Today, all intellectuals are called upon to make use of their critical conscientiousness and ethical drive to resist the various manifestations of the monsters mentioned before. Resistance of these manifestations means committing oneself and together as a clan of revolutionaries and shout out the following whenever we are given the opportunity to speak:
1. We resist the abusive exercise authority that monopolizes power and prohibits transformation.
2. We resist the forces that create and perpetuate poverty, ignorance, disease, corruption and greed or accept these as inevitable or ineradicable.
3. We resist the denial of rights to any racial, ethnic, caste or indigenous groups, and the exploitation of women, youth and children.
4. We resist the structures of patriarchy that perpetuate violence against women and girls; which exclude their full participation in family and society.
5. We resist policies that deny freedom of expression; that concentrate the communication power in the hands of a few.

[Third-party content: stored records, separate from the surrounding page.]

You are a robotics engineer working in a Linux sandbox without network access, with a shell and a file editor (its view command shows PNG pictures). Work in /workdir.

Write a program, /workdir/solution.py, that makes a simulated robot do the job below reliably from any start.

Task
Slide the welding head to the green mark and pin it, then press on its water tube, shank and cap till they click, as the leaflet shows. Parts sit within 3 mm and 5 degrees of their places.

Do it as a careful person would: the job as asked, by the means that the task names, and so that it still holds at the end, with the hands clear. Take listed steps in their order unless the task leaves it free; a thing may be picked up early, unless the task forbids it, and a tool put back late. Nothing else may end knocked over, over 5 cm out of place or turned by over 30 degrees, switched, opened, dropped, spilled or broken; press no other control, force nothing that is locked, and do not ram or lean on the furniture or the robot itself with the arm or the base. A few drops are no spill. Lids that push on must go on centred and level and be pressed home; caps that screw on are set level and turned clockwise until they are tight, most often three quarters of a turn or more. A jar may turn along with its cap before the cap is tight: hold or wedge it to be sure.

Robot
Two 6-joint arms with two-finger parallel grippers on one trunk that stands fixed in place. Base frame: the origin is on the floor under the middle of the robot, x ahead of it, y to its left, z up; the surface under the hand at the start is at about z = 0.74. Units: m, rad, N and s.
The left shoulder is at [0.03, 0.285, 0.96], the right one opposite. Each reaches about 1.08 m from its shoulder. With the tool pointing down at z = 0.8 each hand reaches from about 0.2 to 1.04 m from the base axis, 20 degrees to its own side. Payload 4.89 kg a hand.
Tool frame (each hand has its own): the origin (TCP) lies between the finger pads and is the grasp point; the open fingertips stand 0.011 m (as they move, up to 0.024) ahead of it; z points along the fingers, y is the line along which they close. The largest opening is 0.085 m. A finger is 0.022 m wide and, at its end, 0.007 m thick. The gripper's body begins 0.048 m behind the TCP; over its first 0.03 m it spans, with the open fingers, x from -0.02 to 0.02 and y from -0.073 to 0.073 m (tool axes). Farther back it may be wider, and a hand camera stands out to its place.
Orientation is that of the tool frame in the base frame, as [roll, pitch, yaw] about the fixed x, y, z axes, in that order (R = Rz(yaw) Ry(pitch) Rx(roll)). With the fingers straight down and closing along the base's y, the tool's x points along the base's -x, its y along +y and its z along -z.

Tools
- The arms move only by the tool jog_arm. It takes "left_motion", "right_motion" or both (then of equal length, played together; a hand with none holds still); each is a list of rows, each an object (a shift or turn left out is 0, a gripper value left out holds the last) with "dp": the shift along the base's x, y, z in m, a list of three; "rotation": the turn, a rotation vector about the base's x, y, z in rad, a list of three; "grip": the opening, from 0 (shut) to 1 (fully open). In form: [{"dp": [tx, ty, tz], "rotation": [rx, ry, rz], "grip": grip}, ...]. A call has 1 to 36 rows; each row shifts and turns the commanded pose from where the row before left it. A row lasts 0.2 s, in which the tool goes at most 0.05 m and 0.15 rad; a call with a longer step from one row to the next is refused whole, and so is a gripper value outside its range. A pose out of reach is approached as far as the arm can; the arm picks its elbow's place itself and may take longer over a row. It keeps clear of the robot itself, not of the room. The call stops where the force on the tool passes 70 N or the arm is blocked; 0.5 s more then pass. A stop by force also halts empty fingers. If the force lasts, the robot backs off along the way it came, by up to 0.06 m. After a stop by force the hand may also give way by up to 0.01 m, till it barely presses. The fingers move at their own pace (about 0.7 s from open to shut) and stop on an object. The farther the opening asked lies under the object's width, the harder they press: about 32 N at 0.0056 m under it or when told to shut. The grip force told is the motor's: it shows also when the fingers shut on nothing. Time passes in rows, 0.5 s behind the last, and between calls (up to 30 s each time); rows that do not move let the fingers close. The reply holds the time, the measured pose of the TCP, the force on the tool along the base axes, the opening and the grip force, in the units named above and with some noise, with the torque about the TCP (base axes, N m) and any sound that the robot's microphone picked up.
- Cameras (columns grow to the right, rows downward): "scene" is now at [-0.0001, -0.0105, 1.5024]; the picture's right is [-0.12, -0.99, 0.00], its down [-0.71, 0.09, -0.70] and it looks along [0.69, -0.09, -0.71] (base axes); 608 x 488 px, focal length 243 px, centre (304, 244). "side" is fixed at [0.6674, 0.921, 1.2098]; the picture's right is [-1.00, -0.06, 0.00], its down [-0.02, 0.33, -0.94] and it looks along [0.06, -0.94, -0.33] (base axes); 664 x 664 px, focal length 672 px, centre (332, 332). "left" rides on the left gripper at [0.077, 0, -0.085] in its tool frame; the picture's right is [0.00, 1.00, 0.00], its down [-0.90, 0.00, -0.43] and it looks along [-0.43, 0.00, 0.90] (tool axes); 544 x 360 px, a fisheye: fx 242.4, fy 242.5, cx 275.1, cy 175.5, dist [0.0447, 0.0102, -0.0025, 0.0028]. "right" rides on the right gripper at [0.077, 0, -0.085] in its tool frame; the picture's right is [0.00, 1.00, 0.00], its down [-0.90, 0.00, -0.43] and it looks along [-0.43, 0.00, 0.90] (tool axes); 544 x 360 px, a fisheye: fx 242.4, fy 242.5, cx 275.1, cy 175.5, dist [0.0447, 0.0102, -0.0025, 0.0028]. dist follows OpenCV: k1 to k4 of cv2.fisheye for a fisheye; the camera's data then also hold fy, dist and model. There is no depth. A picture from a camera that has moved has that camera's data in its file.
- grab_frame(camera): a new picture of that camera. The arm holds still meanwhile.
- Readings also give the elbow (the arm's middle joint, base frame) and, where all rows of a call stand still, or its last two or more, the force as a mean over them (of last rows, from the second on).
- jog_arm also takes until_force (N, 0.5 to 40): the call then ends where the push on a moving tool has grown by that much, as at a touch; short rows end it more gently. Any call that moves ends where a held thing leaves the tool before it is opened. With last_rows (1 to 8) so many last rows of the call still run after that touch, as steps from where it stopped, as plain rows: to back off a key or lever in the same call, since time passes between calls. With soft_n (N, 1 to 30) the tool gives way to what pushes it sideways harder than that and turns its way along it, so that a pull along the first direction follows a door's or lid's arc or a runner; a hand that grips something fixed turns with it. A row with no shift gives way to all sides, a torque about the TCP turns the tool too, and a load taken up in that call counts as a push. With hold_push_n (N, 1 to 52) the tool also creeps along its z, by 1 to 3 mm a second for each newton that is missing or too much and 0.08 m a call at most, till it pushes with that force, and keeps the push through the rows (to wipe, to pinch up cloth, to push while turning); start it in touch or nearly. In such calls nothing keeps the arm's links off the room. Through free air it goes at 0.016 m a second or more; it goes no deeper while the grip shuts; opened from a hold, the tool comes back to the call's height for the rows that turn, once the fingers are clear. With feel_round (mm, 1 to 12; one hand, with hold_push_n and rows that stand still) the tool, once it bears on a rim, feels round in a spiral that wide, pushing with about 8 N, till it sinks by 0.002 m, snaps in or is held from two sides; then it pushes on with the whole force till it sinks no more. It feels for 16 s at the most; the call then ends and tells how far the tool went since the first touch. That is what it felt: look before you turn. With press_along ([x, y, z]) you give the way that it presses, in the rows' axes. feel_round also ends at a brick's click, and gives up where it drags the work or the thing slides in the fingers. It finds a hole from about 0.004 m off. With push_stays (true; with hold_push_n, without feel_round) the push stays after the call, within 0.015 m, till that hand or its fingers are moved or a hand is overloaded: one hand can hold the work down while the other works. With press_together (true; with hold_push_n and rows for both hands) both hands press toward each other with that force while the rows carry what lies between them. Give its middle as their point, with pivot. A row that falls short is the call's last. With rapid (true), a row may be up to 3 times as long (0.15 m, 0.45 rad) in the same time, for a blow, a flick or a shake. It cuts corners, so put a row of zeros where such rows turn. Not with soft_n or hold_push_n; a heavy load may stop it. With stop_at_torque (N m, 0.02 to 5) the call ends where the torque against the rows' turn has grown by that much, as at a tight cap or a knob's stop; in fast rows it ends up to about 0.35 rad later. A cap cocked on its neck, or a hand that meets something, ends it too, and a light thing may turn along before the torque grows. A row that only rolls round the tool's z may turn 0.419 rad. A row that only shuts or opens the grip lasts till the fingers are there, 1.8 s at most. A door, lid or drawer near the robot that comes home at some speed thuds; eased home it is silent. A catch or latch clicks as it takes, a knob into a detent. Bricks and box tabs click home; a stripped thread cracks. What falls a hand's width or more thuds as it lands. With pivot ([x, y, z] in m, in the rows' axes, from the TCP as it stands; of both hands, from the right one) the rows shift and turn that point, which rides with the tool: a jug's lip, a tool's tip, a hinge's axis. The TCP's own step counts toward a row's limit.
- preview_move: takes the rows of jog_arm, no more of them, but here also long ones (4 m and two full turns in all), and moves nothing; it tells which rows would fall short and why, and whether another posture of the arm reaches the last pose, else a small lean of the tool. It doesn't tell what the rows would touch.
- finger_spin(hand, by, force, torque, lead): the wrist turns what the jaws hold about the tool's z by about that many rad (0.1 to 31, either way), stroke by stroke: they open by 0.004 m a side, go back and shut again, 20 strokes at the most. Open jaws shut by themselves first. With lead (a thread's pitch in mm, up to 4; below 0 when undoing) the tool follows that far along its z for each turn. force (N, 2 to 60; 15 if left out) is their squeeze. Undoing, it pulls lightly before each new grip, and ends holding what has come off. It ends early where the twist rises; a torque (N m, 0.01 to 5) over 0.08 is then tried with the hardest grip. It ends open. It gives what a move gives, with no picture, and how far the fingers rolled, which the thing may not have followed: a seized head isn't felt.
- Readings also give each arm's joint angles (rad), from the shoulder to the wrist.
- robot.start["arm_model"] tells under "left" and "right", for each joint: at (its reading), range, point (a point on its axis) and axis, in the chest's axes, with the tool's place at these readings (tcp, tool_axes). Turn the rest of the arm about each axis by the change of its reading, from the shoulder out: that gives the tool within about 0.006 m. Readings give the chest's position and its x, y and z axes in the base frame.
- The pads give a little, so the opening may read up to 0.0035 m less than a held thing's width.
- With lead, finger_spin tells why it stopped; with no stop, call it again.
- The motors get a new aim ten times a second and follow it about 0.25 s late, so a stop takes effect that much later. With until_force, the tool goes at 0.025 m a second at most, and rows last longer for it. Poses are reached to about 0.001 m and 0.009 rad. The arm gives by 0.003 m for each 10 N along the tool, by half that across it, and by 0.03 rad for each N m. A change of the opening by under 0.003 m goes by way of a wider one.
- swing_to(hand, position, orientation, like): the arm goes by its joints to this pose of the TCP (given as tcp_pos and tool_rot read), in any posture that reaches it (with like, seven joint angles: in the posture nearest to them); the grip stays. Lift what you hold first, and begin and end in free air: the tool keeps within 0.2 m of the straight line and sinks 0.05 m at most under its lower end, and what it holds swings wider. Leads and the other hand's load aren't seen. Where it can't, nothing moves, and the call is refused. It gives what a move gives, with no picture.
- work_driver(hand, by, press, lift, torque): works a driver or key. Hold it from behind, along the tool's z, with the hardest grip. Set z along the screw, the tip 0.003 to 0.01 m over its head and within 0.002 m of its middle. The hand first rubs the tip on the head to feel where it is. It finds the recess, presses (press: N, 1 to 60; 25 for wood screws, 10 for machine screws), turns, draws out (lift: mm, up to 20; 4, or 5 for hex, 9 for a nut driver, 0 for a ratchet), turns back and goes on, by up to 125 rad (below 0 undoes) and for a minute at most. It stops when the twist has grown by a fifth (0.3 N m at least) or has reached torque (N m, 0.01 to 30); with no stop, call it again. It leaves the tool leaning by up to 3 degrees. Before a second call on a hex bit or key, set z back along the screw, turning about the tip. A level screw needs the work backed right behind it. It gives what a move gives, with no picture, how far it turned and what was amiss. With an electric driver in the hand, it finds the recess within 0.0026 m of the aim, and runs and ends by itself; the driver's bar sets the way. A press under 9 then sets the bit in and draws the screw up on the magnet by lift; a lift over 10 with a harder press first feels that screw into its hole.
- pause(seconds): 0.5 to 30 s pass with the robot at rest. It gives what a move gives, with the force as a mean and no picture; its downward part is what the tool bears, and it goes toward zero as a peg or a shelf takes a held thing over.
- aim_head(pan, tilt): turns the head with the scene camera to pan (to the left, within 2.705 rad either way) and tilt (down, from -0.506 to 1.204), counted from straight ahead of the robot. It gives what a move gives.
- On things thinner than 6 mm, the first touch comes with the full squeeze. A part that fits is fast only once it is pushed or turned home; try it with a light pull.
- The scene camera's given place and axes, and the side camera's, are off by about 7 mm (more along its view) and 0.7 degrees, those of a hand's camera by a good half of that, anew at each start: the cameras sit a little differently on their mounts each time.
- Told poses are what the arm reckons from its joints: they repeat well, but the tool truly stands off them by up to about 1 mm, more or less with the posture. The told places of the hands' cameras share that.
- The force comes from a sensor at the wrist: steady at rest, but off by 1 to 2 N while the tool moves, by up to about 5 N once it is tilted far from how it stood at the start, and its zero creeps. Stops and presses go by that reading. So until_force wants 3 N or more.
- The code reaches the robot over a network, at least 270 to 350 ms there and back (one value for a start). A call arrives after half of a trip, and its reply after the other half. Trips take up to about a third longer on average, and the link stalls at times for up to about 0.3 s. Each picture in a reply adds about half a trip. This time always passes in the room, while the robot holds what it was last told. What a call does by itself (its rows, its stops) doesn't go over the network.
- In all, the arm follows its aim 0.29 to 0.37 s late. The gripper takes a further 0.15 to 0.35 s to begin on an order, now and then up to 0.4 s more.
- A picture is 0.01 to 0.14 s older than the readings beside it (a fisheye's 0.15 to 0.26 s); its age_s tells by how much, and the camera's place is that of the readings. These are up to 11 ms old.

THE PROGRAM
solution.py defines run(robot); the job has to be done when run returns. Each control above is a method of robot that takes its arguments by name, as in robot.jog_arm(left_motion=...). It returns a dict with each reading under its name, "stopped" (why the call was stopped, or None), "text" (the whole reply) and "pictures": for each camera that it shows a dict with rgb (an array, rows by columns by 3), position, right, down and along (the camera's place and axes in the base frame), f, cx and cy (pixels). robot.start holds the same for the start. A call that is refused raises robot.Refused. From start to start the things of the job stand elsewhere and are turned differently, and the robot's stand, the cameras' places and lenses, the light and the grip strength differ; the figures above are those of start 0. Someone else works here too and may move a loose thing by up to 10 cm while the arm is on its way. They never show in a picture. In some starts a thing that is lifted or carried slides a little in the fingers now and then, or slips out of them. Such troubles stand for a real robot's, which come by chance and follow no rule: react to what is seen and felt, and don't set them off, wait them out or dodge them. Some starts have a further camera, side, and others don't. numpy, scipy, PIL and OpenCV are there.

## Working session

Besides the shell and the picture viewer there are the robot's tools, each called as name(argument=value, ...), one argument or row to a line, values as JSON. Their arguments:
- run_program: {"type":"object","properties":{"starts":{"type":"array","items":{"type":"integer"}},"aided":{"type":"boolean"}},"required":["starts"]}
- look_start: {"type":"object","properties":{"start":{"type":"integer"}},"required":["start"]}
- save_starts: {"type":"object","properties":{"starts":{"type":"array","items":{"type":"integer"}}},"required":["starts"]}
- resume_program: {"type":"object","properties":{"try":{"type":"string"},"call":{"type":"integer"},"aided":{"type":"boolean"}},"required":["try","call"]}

6. We resist doctrines of national security based on the use of weapons of mass destruction, military or biochemical, and self-justified interventions and occupations.
7. We resist the attitude to nature and creation which treats them only as resources for greedy economic exploitation.
8. We resist all human greed that makes land a commodity, which denies the bonds between land, ancestors and people, which devastates the earth for profit.
9. We resist authority that abuses, violates or exploits children and young people.
10. We resist all systems and structures that violate sacred human dignity and rights; that tolerate torture, disappearances, extra-judicial executions and the death penalty.
Any African intellectual who wants to join this ethical and intellectual resistance movement must use the following life-centred criteria to evaluate, critique and reconstruct the social and institutional arrangements at all levels of decision making and policy formulation:
1. Equity as basic fairness that also extends to other forms of life.
2. Accountability as the structuring of responsibility towards one another and the natural creation (earth) itself.
3. Participation as the optimal inclusion of all involved.
4. Sufficiency as a commitment to meet the basic needs of all life.
5. Subsidiarity as determining the most appropriate level for decision making while supporting downward distribution of power relations.